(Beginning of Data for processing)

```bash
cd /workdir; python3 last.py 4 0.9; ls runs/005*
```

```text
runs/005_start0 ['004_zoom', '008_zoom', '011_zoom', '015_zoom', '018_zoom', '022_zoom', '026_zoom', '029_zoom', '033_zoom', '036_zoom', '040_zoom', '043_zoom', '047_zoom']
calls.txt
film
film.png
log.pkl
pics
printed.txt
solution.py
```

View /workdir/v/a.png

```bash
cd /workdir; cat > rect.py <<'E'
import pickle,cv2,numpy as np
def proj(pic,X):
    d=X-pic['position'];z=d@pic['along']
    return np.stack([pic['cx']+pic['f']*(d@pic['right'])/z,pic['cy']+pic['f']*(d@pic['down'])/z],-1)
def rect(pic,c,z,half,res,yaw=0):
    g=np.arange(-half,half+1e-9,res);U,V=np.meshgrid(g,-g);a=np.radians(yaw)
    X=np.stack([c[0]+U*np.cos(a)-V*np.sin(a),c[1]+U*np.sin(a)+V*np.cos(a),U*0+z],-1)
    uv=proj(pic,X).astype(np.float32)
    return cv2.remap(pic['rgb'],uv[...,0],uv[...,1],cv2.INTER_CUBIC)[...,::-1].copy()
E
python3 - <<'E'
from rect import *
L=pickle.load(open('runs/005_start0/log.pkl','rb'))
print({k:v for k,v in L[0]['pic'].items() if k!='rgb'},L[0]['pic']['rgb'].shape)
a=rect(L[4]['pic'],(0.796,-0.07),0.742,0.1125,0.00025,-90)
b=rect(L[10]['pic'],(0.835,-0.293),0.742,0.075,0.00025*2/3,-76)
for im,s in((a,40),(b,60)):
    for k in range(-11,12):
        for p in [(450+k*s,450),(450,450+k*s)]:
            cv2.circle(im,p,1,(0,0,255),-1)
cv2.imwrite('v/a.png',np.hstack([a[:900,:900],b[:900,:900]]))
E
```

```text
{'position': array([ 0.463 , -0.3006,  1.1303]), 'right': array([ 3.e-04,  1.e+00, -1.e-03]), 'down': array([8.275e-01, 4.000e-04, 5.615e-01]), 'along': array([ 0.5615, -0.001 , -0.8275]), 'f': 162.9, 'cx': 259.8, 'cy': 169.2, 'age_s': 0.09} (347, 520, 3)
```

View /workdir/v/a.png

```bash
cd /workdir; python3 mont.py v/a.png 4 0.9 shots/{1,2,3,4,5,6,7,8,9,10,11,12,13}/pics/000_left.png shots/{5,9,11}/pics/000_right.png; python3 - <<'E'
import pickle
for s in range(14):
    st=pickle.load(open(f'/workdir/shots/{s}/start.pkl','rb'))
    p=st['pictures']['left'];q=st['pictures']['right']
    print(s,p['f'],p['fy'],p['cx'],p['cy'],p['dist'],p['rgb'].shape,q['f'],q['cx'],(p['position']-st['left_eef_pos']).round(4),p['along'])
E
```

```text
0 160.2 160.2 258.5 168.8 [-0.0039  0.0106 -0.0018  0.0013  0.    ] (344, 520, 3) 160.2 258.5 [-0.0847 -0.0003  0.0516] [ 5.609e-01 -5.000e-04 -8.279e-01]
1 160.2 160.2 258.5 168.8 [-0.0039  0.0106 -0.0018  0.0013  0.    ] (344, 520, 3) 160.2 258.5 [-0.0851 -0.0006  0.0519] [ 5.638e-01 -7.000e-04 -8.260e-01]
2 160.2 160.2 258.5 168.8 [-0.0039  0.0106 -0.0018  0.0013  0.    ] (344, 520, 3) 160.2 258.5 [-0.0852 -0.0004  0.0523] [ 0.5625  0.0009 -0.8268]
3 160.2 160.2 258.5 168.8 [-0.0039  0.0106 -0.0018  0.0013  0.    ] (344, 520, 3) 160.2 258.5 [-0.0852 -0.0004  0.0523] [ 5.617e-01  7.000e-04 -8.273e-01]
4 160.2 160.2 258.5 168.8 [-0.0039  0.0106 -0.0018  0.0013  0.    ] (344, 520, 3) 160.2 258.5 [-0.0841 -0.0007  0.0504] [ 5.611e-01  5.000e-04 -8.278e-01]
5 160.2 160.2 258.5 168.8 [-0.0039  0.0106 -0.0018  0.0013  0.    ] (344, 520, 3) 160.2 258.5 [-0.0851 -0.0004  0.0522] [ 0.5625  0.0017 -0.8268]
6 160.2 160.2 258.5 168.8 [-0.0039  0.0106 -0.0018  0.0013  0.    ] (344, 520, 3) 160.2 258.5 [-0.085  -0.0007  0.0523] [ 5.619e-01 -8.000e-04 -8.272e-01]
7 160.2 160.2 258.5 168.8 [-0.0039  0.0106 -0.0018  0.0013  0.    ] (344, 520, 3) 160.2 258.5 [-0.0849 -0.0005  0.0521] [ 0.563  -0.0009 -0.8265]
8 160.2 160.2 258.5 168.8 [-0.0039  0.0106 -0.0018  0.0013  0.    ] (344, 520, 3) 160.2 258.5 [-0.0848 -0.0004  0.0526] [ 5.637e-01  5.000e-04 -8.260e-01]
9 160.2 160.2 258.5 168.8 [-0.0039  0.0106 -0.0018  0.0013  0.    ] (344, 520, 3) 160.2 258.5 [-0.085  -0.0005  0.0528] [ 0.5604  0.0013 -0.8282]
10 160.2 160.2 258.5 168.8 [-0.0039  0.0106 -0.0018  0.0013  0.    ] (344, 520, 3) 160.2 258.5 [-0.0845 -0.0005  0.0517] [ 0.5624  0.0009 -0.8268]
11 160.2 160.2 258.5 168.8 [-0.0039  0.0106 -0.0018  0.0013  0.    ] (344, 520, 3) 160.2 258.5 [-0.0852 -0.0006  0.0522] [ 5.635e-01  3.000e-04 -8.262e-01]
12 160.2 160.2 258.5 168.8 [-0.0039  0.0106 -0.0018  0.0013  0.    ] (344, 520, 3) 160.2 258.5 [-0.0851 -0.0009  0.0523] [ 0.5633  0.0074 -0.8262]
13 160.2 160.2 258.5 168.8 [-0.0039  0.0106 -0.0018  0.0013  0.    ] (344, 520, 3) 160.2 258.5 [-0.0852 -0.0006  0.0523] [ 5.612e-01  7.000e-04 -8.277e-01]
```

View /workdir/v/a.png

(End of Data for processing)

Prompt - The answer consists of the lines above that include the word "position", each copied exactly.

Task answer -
    d=X-pic['position'];z=d@pic['along']
{'position': array([ 0.463 , -0.3006,  1.1303]), 'right': array([ 3.e-04,  1.e+00, -1.e-03]), 'down': array([8.275e-01, 4.000e-04, 5.615e-01]), 'along': array([ 0.5615, -0.001 , -0.8275]), 'f': 162.9, 'cx': 259.8, 'cy': 169.2, 'age_s': 0.09} (347, 520, 3)
    print(s,p['f'],p['fy'],p['cx'],p['cy'],p['dist'],p['rgb'].shape,q['f'],q['cx'],(p['position']-st['left_eef_pos']).round(4),p['along'])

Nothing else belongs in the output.